关 键 词:ROC曲线  自主呼吸试验  机械通气  撤机  截点值  预测价值

Application of receiver operating characteristic curve in the evaluation of predictive value of serum NT-proBNP in weaning outcome of patients with mechanical ventilation
HU Bei,FANG Ming,HUANG Wei-ping,LI Hui,JIANG Wen-xin,ZENG Hong-ke. Application of receiver operating characteristic curve in the evaluation of predictive value of serum NT-proBNP in weaning outcome of patients with mechanical ventilation[J]. Chinese Journal of Emergency Medicine, 2010, 19(8). DOI: 10.3760/cma.j.issn.1671-0282.2010.08.021
Authors:HU Bei  FANG Ming  HUANG Wei-ping  LI Hui  JIANG Wen-xin  ZENG Hong-ke
Abstract:Objective To evaluate the value of NT-proBNP in predicting weaning outcomes of the patients with mechanical ventilation by using the receiver operating characteristic (ROC)curve. Method The data of patients after the weaning of mechanical ventilation and spontaneous breathing trial (SBT) in the intensive care unit,from July 2008 to January 2010, were retrospective reviewed. All patients were divided into the success group and failure group as per the outcomes of weaning. Demographics and the serum NT-proBNP levels measured before weaning were compared between two groups with Student t -test and Chi-square test.
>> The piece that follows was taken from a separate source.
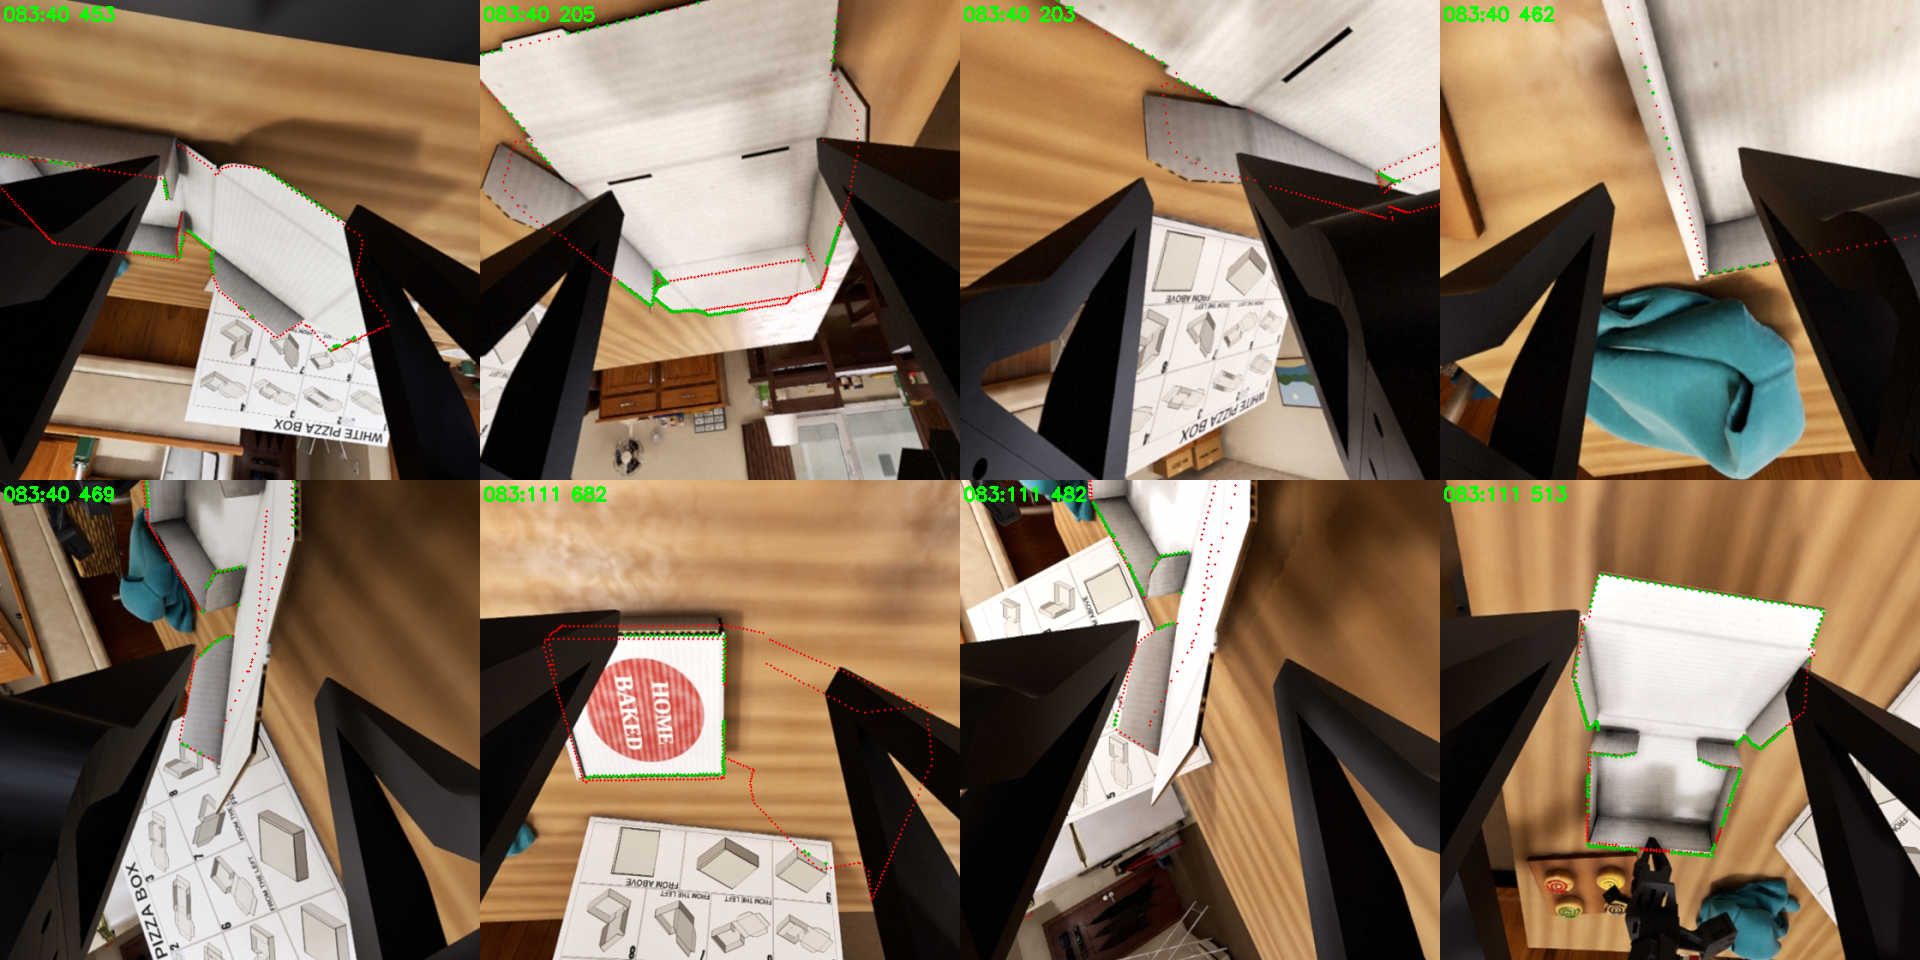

The ROC curve was drawn to evaluate the value of serum NT-proBNP in predicting outcomes after weaning. Results A total of 160 patients were eligible for inclusion in the study, and there were 106 cases in success group and 54 cases in failure group.Compared with the failure group, the patients of success group were younger (63.17 ± 17.00 vs. 71.28 ± 12.56,t = 2.063,P =0.024), and no difference in gender (χ2 = 0.06, P > 0.05). The NT-proBNP levels of failure group were significantly higher than those of success group (Lg NT-proBNP 2.80 ± 0.72 vs. 3.75 ± 0.56, t =2.351,P =0.014). The area under cure (AUC) of the ROC cure of NT-proBNPto predict the failure of weaning was 0.855 ±0.036 (95%CI0.784 ~ 0.925) when the cut-off level of NT-proBNP was 3635.5 pg/mL. And, this NT-proBNP level had a followed predictive efficiency in weaning outcome (Youden's index: 0. 60, accuracy:82.5%, sensitivity: 75%, specificity: 84.7%, positive likelihood ratio: 4.90, negative likelihood ratio:0.295,Kappa value: 0.62). Conclusions The levels of NT-proBNP before weaning have predictive value in weaning outcome, and it may be used as one of the screening indicators for weaning.